Tempo de leitura: 1 minuto
I came across my notes from the Agile2009 conference and found a very interesting advice that reminded me how important is to have the right rigor in agile software development.
Scrum without the “R” of Rigor becomes SCUM, which acronym stands for Slow, Confusing, Unreliable and Missing. But missing what? Missing confidence, assertiveness, productivity and other important aspects which make Scrum the preferred choice of agile project management framework for most agile companies.
The rigor and discipline when using any agile methodology is more than essential, it’s vital to the sake of the /company/product/project/team/. The right rigor in understanding the values and applying the principles and practices accordingly is just the difference between failure and success. Without rigor teams tend to shift the focus from valuable deliverables to wasteful rituals, which in turn aggregate nothing to them.
Mature agile leadership in the other hand foments discipline in taking responsibility and demonstrating ownership. Modern agile management delegates the decision making to the people who are actually performing ground work with dirty hands on the code. This is the way to foster a flexible governance and create innovation in the company.
However, when ground workers have no discipline in applying the technical and methodological agile standards, they are prone to generate an immeasurable loss to the business, usually overengineering the solution and making wrong decisions.

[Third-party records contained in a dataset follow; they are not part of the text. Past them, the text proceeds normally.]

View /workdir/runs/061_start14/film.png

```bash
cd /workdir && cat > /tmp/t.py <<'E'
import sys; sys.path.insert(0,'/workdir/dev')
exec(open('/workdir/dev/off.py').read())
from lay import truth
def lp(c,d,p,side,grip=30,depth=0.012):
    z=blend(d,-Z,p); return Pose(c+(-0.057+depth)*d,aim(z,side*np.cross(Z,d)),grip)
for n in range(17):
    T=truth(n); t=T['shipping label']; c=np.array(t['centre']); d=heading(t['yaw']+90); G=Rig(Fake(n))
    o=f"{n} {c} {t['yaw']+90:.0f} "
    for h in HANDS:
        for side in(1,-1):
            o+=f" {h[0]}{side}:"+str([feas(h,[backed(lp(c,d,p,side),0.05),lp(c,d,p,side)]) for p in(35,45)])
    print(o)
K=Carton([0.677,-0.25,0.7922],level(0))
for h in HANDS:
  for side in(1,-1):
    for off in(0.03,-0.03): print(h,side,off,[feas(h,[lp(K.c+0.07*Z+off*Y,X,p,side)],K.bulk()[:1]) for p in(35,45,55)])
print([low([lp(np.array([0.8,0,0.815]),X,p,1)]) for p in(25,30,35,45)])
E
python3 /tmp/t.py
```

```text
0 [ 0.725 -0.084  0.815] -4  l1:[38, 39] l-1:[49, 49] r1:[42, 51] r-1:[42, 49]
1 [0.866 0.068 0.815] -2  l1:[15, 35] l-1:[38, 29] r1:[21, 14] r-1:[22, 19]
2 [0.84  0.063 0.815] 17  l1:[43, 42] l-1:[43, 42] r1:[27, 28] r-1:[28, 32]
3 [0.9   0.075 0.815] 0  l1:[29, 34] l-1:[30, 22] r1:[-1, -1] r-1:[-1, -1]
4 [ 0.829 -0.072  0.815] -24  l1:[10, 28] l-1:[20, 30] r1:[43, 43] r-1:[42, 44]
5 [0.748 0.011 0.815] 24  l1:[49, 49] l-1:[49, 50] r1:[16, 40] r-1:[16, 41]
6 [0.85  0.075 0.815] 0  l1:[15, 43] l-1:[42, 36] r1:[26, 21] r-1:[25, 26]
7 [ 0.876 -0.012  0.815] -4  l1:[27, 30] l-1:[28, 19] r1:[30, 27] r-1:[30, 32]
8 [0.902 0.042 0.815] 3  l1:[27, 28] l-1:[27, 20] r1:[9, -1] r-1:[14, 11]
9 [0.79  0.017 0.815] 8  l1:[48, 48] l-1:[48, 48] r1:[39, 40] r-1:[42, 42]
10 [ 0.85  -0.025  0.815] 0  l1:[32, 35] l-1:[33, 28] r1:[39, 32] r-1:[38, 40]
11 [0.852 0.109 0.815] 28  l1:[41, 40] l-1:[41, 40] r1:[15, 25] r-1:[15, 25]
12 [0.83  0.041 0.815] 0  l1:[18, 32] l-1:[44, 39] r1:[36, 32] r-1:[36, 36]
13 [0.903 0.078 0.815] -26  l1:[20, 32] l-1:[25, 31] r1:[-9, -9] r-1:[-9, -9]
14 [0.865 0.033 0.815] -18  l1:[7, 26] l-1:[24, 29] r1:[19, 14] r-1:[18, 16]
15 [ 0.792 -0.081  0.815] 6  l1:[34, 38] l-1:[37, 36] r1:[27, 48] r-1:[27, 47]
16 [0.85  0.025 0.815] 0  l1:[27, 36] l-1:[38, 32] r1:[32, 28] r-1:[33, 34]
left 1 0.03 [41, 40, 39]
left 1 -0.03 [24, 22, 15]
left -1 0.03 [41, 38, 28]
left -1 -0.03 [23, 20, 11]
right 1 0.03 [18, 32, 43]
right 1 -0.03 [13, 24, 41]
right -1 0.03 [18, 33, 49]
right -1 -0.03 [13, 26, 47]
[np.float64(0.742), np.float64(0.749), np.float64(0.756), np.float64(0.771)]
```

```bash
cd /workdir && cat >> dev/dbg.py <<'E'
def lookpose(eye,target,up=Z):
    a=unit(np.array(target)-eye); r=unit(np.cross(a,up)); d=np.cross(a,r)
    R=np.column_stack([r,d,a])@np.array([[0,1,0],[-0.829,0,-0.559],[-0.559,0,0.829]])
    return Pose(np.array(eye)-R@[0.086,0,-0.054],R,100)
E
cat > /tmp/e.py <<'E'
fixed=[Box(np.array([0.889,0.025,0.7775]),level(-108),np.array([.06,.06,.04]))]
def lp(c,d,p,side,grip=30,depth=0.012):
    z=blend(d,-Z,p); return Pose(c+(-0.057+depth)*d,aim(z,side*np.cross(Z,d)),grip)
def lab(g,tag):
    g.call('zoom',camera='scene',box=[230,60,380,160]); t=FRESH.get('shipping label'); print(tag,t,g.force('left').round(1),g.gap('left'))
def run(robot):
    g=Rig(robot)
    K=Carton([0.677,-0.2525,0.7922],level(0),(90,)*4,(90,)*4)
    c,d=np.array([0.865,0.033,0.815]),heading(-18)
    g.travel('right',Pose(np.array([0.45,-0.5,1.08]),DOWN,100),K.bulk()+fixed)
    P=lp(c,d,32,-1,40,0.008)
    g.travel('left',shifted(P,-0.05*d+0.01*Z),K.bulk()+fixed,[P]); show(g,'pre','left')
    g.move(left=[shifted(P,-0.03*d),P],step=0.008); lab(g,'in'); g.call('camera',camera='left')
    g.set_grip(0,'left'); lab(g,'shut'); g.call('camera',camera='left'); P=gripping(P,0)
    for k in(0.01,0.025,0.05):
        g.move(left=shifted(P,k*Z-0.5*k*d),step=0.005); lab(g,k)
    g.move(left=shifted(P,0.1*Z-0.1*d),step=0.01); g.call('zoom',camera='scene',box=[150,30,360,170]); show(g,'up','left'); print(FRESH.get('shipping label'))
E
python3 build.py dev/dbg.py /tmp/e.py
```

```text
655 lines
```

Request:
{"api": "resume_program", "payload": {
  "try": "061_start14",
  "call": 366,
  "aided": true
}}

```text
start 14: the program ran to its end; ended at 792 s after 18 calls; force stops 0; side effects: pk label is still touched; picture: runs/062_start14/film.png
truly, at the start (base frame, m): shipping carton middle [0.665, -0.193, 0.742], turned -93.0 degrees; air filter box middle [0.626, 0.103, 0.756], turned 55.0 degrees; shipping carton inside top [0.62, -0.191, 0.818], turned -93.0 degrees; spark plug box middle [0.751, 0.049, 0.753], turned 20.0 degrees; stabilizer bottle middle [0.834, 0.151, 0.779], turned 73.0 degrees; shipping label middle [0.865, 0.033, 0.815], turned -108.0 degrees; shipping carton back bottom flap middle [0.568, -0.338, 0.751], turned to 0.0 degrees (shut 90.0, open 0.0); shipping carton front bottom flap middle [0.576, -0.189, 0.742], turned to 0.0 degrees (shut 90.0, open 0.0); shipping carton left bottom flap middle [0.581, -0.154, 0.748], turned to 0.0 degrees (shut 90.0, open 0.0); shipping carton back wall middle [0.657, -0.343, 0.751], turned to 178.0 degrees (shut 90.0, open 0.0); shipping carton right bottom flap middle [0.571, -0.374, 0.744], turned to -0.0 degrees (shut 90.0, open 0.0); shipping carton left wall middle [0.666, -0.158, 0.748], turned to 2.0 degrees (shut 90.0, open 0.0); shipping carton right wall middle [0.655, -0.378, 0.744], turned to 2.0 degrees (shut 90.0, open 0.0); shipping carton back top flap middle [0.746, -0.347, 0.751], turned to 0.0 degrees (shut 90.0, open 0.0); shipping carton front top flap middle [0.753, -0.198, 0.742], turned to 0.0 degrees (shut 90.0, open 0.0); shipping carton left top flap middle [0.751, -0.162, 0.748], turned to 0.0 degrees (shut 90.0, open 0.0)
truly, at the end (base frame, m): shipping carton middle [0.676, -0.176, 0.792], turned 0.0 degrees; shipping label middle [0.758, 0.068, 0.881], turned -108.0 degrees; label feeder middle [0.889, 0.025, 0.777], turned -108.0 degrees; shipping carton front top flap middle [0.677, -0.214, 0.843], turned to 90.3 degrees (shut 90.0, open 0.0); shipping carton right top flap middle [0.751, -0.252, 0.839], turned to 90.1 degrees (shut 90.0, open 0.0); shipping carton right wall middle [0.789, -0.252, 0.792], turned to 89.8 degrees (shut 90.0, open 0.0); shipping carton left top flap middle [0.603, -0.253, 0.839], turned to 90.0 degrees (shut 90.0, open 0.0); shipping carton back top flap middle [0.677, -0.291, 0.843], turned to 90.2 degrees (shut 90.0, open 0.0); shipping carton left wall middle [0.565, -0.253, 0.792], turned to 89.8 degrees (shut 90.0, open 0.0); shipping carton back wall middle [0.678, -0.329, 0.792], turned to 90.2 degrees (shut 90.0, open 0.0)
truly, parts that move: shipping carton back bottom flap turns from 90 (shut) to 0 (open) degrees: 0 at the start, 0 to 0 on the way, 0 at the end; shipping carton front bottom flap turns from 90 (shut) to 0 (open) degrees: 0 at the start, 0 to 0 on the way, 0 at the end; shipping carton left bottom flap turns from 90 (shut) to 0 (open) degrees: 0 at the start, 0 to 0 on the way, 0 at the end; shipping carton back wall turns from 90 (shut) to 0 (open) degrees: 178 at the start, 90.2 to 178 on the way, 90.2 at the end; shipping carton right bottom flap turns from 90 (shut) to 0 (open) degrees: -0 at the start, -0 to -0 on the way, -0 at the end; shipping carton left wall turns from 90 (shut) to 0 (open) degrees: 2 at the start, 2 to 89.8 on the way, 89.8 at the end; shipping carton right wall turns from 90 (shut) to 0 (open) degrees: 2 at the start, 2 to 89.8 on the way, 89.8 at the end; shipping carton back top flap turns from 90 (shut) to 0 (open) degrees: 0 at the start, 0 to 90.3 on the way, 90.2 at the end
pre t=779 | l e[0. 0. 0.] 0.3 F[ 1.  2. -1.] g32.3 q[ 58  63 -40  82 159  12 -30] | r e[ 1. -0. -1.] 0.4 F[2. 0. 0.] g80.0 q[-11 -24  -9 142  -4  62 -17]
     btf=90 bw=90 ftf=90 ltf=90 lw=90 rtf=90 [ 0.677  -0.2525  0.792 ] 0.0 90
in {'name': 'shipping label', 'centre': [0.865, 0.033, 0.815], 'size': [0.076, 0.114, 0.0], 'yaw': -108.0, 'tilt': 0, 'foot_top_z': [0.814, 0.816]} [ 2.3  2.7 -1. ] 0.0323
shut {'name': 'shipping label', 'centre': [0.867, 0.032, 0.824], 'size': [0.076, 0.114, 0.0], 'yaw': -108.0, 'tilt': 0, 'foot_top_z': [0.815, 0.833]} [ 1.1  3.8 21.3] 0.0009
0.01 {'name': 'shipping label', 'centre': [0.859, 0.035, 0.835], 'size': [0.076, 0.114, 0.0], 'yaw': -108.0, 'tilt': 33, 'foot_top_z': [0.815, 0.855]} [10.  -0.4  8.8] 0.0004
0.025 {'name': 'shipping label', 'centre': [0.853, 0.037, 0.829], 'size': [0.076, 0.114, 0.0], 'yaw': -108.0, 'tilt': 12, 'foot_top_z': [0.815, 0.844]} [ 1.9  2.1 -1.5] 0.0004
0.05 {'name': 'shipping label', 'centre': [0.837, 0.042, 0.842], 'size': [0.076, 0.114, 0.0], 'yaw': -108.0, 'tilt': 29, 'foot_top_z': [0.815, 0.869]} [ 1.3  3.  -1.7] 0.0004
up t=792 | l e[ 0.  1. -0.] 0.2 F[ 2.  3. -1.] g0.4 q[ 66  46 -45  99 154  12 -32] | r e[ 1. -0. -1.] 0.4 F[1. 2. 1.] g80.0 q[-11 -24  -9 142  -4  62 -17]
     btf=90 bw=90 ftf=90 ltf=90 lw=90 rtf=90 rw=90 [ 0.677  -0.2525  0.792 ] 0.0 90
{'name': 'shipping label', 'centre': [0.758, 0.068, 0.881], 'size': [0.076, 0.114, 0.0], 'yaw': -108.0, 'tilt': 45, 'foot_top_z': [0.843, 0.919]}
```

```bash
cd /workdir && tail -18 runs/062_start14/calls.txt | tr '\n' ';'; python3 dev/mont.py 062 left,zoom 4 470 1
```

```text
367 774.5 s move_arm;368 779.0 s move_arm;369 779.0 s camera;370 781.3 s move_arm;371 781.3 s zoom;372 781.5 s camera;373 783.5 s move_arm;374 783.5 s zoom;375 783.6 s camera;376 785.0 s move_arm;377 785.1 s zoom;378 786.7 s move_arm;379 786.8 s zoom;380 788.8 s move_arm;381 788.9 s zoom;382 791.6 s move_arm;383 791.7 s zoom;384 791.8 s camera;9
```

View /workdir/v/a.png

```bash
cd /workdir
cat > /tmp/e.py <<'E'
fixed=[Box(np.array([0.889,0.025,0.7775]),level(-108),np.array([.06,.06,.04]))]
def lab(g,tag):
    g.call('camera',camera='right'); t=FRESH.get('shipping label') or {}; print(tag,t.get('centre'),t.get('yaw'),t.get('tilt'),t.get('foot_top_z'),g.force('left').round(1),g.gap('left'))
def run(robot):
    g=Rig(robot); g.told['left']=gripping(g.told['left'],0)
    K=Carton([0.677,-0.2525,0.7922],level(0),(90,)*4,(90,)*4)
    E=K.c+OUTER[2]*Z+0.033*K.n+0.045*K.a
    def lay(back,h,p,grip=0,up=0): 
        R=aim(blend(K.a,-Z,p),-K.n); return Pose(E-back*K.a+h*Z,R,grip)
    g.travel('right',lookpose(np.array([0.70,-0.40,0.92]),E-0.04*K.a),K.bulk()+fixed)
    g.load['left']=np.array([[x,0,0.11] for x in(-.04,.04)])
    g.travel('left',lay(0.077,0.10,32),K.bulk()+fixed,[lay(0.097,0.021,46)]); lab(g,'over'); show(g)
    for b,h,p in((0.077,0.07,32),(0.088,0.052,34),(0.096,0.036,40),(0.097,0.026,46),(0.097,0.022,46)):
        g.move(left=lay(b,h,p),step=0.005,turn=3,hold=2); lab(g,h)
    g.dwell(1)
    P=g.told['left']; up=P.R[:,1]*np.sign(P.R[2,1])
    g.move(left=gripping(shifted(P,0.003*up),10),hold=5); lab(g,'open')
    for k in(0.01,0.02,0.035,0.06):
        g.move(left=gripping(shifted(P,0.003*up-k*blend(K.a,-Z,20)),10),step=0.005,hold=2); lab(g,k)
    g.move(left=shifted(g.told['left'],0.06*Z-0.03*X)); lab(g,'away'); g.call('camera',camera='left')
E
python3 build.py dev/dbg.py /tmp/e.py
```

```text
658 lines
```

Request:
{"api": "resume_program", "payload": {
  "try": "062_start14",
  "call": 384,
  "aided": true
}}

Great developers make a move when, and only when they understand the value behind that move. If you understand the value, then rigorously do the minimum movement necessary to achieve that value, never more and never ever less than that.
If you consider becoming yourself a good agile developer/leader/whatever, think and act with discipline and rigor, providing responsibility and restlessly pursuing the goals you and your team have agreed with.
Remember: work hard, fail sometimes, fail fast, make your failures visible, try again, fail again, fail better.